DVD-Serie „Camelot“ – Folgen 1 bis 3

Anfang der Woche habe ich mir endlich die erste DVD von Camelot angeschaut. Die Ritterminiserie zeigt uns den Arthusmythos neu aufgelegt in ähnlicher Manier, wie man es von „Rom“ oder den Tudors kennt. Naturgemäß können die Autoren dabei wesentlich freier von geschichtlichen Wahrheiten agieren.

Angesiedelt ein paar Jahrhunderte nach dem Abzug der Römer sieht man ein Fantays-Mittelalter-England mit viel Pelzbesatz und Metallapplikationen, Rittern (bisher) ohne glitzernde Rüstungen, sondern in schmutzigen Tuniken. Überhaupt sind Kostüme und Kulisse schön gemacht, die CGI-Effekte fallen wenig bis gar nicht auf und die Kamera sucht (und findet) stets ungewöhnliche Perspektiven und Darstellungsweisen. Erster Eindruck also: Anschaubar.

Der Vorspann zeigt uns die für das Genre üblichen Kurzsequenzen: Nahaufnahmen von Schwertern und Gesichtern und Slow Motion Pferderitte auf passender Musik, ist wie schon bei den vorgenannten Serienbeispielen ganz schön lang, wie es sich eine Serie mit Folgen zu 50 Minuten auch leisten kann.

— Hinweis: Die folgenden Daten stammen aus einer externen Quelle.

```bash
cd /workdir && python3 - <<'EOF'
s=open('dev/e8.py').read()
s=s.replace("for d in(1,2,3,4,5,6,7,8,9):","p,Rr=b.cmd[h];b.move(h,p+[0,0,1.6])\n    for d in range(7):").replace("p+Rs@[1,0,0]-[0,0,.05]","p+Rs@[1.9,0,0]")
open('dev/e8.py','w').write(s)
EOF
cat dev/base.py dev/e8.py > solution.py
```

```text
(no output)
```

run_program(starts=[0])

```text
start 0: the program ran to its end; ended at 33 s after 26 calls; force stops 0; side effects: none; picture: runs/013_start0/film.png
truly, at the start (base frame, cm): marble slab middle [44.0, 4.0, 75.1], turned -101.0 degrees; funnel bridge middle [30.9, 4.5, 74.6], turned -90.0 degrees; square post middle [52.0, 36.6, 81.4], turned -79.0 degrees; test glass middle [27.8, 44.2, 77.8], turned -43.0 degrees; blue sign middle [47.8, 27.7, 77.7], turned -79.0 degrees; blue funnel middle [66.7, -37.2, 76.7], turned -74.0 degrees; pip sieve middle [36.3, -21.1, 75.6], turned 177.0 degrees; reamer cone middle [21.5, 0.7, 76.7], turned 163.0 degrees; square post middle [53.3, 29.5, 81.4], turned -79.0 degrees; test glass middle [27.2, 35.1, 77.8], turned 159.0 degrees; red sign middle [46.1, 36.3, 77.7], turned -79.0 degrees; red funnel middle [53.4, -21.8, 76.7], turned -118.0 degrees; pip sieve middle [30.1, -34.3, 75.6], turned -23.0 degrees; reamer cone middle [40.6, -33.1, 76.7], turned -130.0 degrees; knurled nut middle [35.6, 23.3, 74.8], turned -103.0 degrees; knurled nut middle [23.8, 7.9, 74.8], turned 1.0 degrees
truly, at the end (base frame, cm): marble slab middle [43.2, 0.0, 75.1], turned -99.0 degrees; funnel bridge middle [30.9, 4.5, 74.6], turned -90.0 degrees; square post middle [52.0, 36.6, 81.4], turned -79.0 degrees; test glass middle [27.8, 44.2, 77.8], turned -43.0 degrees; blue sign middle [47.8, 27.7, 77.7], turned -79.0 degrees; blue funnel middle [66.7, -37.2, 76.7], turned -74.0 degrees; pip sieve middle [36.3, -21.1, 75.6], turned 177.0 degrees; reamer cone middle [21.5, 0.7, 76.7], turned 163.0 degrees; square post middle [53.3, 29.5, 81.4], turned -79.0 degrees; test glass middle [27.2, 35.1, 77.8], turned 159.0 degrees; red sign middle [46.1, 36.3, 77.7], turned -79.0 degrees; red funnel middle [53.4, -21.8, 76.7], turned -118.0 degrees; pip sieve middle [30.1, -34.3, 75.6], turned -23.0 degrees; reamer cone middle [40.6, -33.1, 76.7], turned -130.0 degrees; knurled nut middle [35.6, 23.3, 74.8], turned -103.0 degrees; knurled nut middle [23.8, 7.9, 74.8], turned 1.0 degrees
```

Schnell die Unterschiede zu den bisherigen Interpretationen auf: Namen sind leicht geändert, sonst eher kleine Rollen sind hier wichtige Handlungsträger, die Geschichte wird dialoglastiger erzählt und Camelot selber ist eine große Überraschung. Auch ist das englische Frühmittelalter erstaunlich zivilisiert: Bevor man sich gegenseitig an die Gurgel geht, spricht man in aller Ruhe miteinander, man geht in der Burg seines Gegners ein und aus, um Nachrichten zu überbringen und gibt sich gegenseitig auch schon mal ein paar Tage Bedenkzeit, bevor man mit der Belagerung beginnt. Dieses Setting bietet Raum für Dialoge zwischen Figuren, die sich sonst nicht begegnen könnten oder nur von Burgzinnen aus martialisch einander zuschreien würden. So erfährt man mehr über die Hintergründe der Handlungsweisen und Beweggründe der Figuren.

Der Storytwist am Ende der zweiten Folge und die Handlung der dritten zeigt dann, warum die Serie „Camelot“ und nicht „Arthur“, „Merlin“ oder „Mordred“ heißt: Plötzlich komplizierter werdende Verwicklungen zwischen den Charakteren deuten an, dass es im weiteren Verlauf tatsächlich um die Vorgänge rund um Arthurs Hof gehen wird und sich die Serie nicht streng auf „den Mann mit dem Schwert“ fokussieren wird: Das Wort „Seifenoper“ versucht sich hier aus der Klischeekiste der Filmbesprechungen zu schleichen, doch dafür ist es am Ende der der dritten Folge noch zu früh (Das es früher oder später um einen Mann und eine Frau gehen würde, wussten wir auch schon in den Ur-Versionen der Geschichte, nicht wahr?)

Sehr nett sind aber die Kleinigkleiten: Wenn Arthur sich im ersten Dialog mit seinem Bruder als „Markus Antonius“ bezeichnet, und Kay diesen Vergleich mit einem „Das bist du nicht“ abtut, ist das nicht nur ein Hinweis darauf, dass Arthur die Kriegsherrn der ehemaligen Erorberer bekannt sind und er es im weiteren Verlauf diesen nachtut; Der Satz erhält auch einen doppelten Sinn, wenn zwei Szenen weiter James Purefoy als sein Gegenspieler Lot auftaucht. Und dass die Serie weiß, woher sie kommt, sieht man, wenn zwei Charaktere sich gegenseitig mit Speer und Schwert aufspießen und so die Endszene der 1981er Verfilmung „nachspielen“.

Alles in allem haben die ersten drei Folgen Spaß gemacht: Die Neuinterpretation der Handelnden macht es nicht langweilig, die Geschichte um Excalibur (bzw. „das Schwert des Mars“) noch einmal zu sehen. Häufige Hinweise auf die Römer und andere geschichtliche Ereignisse zeigen, dass hier nicht einfach ein Fantasy-Setting gebaut wurde, sondern dass man ein mittlerweile christianisiertes England mit einer recherchierten Geschichte versehen will, die begründet, woher das Mindset der Beteiligten kommt, wo ein neuer Glaube auf alte Naturgeister stößt. Wenn es noch sieben Folgen so weitergeht, darf sich die Serie, trotz des mangelnden historischen Belegbarkeit, in einem Regal mit ähnlichen Verfilmungen sehen lassen.